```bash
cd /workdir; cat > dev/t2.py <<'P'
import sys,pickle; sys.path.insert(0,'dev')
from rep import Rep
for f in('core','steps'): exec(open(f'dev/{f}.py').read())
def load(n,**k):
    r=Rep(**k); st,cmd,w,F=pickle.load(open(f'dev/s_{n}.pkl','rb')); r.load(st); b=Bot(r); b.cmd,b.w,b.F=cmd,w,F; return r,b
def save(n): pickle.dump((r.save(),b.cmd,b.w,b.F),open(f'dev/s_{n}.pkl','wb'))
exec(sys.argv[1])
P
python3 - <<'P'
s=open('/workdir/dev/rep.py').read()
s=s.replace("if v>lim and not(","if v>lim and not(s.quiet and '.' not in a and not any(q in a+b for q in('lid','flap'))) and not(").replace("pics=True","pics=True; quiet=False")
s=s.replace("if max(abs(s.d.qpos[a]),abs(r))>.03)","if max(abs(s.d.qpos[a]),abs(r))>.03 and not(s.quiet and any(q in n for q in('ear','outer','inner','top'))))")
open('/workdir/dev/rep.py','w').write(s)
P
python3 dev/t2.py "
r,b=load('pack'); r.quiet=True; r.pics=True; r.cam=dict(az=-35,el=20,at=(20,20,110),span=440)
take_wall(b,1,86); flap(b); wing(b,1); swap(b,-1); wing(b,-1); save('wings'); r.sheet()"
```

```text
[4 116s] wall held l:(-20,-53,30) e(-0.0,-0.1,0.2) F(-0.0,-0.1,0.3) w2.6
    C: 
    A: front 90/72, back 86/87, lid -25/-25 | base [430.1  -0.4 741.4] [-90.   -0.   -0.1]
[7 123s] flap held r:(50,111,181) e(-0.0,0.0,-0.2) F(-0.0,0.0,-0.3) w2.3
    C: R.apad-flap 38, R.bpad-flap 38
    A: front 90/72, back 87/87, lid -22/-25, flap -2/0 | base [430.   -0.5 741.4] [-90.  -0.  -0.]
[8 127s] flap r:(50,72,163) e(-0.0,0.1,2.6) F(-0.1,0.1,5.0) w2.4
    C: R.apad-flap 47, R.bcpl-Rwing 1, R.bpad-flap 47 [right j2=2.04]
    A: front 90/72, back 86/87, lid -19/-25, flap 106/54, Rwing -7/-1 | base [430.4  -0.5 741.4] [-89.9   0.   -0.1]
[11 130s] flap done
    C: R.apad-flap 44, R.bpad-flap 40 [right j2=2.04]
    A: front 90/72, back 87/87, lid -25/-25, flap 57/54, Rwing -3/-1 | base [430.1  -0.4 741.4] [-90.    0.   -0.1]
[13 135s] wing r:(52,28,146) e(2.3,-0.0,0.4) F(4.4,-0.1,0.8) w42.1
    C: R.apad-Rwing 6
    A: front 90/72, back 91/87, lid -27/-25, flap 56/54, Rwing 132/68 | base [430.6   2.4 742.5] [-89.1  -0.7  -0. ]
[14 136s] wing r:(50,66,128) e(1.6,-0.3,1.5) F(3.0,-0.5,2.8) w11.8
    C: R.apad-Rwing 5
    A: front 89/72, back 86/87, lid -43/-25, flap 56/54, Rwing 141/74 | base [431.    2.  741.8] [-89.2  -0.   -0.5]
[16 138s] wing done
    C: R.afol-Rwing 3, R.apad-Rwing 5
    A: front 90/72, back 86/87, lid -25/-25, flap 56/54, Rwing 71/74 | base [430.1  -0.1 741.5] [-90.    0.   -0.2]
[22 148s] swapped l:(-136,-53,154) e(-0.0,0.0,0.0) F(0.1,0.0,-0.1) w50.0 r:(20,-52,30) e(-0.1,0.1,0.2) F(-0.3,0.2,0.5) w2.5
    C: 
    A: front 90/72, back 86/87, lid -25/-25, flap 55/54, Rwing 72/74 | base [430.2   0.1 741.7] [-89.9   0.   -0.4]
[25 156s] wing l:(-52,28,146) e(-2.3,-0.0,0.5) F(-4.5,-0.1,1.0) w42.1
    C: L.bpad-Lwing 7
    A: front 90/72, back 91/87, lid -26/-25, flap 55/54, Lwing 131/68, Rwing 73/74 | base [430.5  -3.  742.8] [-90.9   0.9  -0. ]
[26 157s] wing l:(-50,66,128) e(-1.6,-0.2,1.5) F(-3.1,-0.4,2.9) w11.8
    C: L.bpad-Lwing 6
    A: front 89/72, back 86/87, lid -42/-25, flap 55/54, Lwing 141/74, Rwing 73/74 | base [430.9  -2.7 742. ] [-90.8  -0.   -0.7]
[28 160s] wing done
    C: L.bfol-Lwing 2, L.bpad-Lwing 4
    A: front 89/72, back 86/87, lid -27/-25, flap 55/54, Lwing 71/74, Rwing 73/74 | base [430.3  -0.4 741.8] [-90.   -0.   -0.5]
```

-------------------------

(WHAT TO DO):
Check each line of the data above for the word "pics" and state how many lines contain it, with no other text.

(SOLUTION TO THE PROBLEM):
2